Thursday, the Supreme Court upheld President Obama’s healthcare law in its entirety, including the controversial individual mandate. The Court’s decision was unexpected by most as was who cast the deciding vote, Chief Justice John Roberts.
The decision is a major victory for President Obama as the Affordable Healthcare Act, or Obamacare, is his key policy achievement as president.

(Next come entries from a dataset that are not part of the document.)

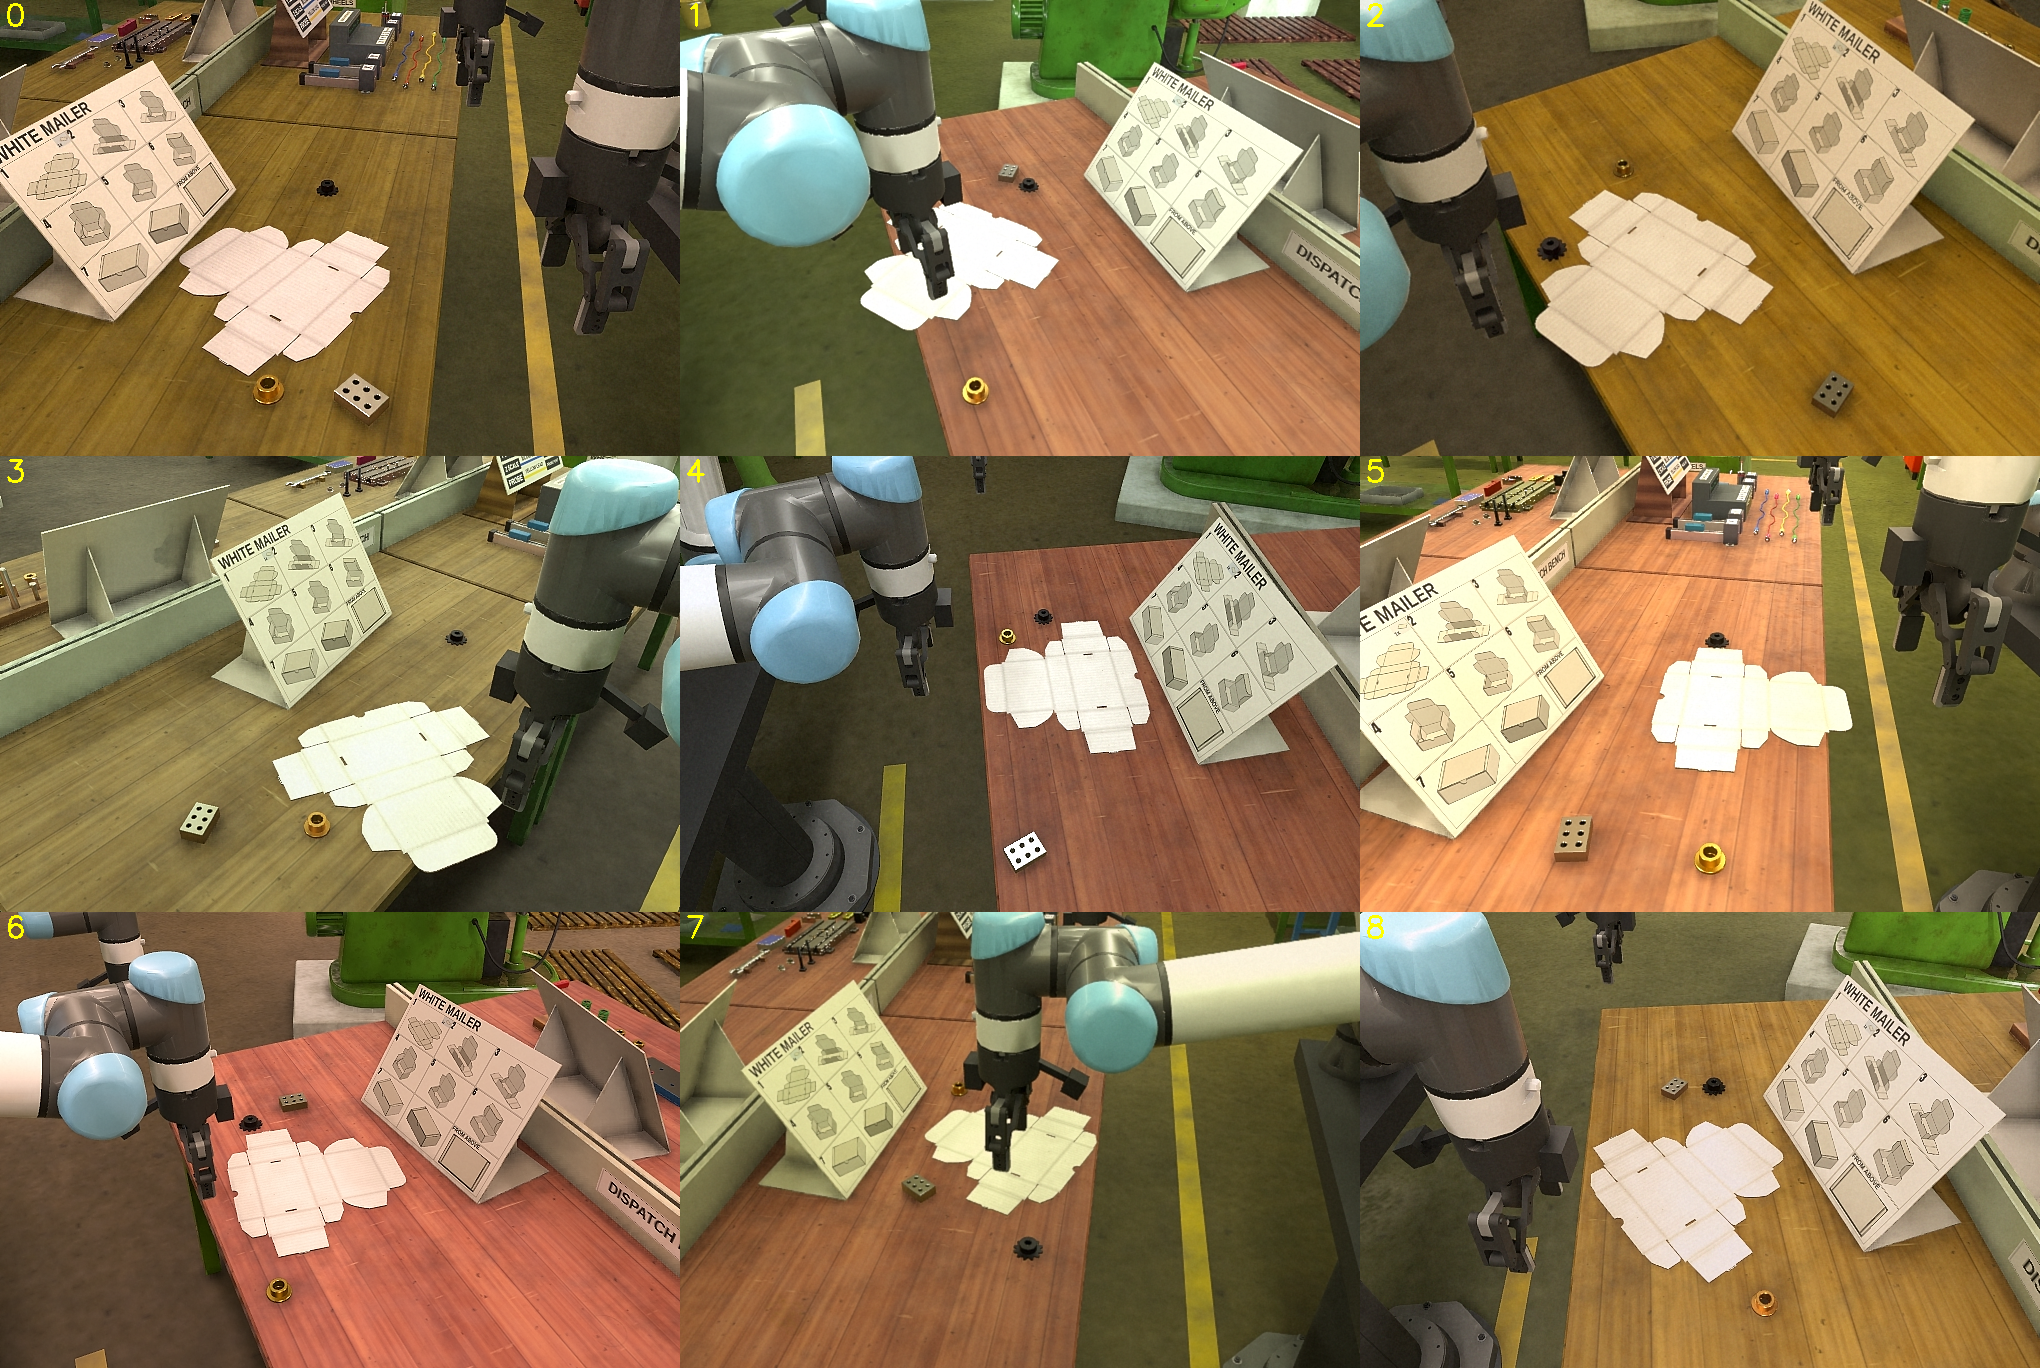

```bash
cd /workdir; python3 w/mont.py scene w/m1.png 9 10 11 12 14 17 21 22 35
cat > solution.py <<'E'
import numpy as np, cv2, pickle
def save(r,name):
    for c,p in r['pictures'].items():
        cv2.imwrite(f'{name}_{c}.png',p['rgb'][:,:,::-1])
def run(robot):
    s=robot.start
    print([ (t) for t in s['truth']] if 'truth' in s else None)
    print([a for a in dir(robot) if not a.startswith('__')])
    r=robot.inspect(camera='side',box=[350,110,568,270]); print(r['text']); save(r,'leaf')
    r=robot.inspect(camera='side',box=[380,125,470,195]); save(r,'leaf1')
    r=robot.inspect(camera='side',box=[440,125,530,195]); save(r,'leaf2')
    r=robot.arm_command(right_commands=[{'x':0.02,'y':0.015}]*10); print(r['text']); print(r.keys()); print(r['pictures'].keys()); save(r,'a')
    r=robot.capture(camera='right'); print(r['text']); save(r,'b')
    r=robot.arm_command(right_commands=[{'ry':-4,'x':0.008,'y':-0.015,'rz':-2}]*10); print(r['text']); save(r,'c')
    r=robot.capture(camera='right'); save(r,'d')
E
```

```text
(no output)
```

In a 5-4 ruling based on the power of Congress to impose taxes, the nation’s highest court preserved the law’s “individual mandate” requiring that most Americans obtain health insurance by 2014 or pay a tax.
The justices also preserved, with some changes, a provision of the law expanding the Medicaid health insurance program for the poor. Conservative Chief Justice John Roberts, a Bush appointee, wrote the decision for the majority.
The decision stunned Republicans who hoped the law would be overturned.
In a statement following the court’s ruling, the President urged politicians to move past the debate. “The highest court in the land has now spoken. We will continue to implement this law and we’ll work together to improve on it where we can,” Obama said.
The decision is another blow to the Romney campaign. Romney now has to campaign on repealing the national healthcare law that is based, in large part, to his own policy which he touted heavily as governor.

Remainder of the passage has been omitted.